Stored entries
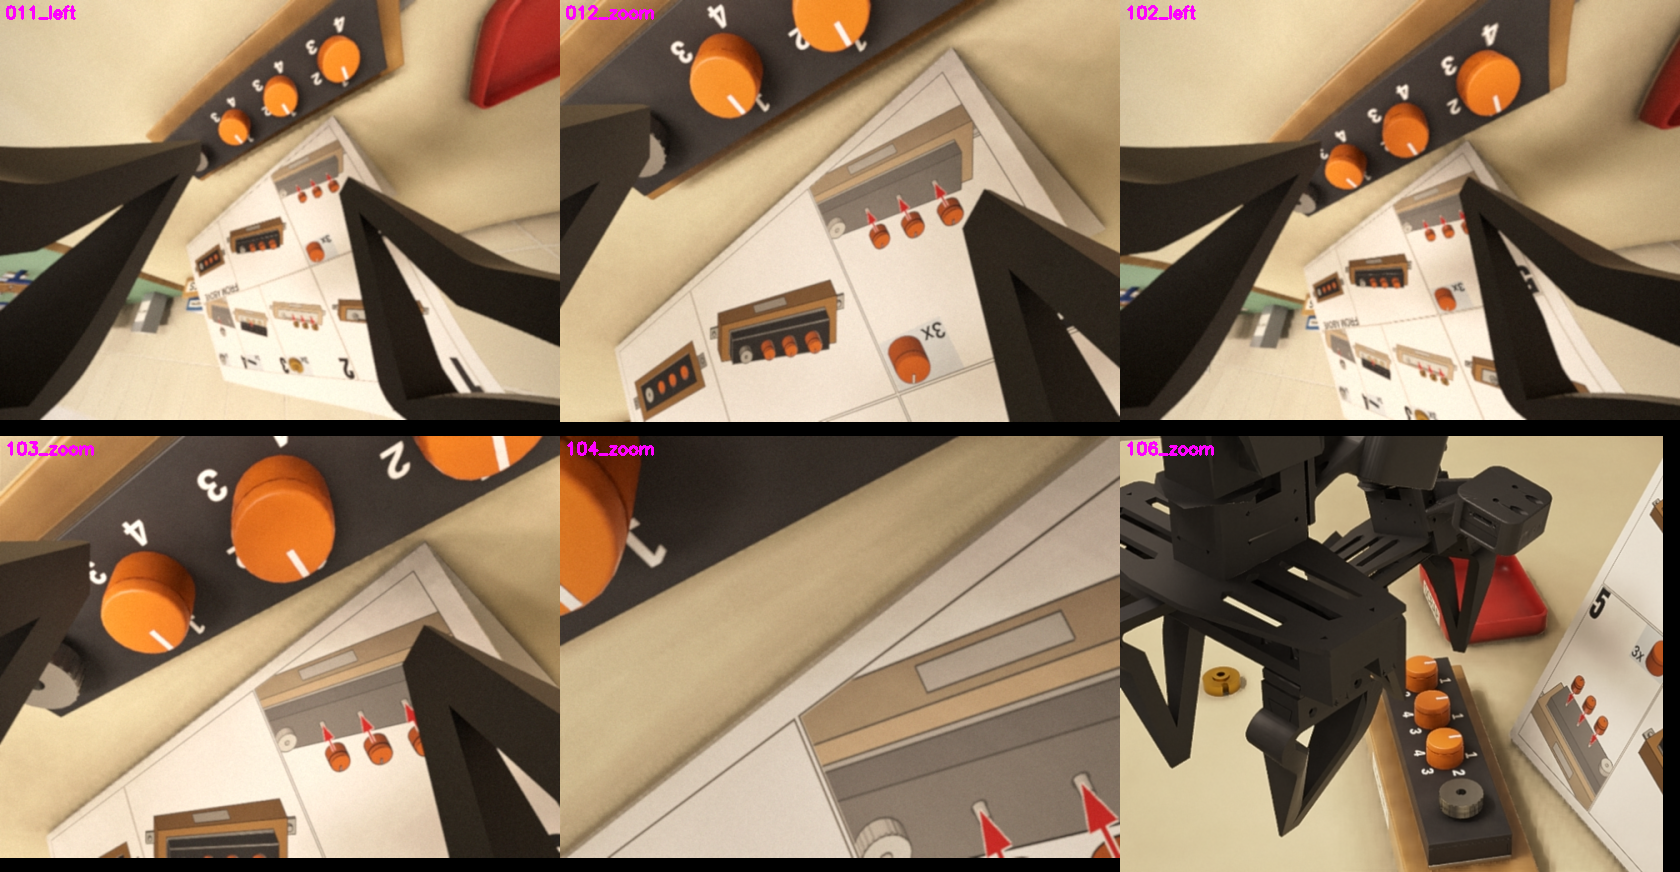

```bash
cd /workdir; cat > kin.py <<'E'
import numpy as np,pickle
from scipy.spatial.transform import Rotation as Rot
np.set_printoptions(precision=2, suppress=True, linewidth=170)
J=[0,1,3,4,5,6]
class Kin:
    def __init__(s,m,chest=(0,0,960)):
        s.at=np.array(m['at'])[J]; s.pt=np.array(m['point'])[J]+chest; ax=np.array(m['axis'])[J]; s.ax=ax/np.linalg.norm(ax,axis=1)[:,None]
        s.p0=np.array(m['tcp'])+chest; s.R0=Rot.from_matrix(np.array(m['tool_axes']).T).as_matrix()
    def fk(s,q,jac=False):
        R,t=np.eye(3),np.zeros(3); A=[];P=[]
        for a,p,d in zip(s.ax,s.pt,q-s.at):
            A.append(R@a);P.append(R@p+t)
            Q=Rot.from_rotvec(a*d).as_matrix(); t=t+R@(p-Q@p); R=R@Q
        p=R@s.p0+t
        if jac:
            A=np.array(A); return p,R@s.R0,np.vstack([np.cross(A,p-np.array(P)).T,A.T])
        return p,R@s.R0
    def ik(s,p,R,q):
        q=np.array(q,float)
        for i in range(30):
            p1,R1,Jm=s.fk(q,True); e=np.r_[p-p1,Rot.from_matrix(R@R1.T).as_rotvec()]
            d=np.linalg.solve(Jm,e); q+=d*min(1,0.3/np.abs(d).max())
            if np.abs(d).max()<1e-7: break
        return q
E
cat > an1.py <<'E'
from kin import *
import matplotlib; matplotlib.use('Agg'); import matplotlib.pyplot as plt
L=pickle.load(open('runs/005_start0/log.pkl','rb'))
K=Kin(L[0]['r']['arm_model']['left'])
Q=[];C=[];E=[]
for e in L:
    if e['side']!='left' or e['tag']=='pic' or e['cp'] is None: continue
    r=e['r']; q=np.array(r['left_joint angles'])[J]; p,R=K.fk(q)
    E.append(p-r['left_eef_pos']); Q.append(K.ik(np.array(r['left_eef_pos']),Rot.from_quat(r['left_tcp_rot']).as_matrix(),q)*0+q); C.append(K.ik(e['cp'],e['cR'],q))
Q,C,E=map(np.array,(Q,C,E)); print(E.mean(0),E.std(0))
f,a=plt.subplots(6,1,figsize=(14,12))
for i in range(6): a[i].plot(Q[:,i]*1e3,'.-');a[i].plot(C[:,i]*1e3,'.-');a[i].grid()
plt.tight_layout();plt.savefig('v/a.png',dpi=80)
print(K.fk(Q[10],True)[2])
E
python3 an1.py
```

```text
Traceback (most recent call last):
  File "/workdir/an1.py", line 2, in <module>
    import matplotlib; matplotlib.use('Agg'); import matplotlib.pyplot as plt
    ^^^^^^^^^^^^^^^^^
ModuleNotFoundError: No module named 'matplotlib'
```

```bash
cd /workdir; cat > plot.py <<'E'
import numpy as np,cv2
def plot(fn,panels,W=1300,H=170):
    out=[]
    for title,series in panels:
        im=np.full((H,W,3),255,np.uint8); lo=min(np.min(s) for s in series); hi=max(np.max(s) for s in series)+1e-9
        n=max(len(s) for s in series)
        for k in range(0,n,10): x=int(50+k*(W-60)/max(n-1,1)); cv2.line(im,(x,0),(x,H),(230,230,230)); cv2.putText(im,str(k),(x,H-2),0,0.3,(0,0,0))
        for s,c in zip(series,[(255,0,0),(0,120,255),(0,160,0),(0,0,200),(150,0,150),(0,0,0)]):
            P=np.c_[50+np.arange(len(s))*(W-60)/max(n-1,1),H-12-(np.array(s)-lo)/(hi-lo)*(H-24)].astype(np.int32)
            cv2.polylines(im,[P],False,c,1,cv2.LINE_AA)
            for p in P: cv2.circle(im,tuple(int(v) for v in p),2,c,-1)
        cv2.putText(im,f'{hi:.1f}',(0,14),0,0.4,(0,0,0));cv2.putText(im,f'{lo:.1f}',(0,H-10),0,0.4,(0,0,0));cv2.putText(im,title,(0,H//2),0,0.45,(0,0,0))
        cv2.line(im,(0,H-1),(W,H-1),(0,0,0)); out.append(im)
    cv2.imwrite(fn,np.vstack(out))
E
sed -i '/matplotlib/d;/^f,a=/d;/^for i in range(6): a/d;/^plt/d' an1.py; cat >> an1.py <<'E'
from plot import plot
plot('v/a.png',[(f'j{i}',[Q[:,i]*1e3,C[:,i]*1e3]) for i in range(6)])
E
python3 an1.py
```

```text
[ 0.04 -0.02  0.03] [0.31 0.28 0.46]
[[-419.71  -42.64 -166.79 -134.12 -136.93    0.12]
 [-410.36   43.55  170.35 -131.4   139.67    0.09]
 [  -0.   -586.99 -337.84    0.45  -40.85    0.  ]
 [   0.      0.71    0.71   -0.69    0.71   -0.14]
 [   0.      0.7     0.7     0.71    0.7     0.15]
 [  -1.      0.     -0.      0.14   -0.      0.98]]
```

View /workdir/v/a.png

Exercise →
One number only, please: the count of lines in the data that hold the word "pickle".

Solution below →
2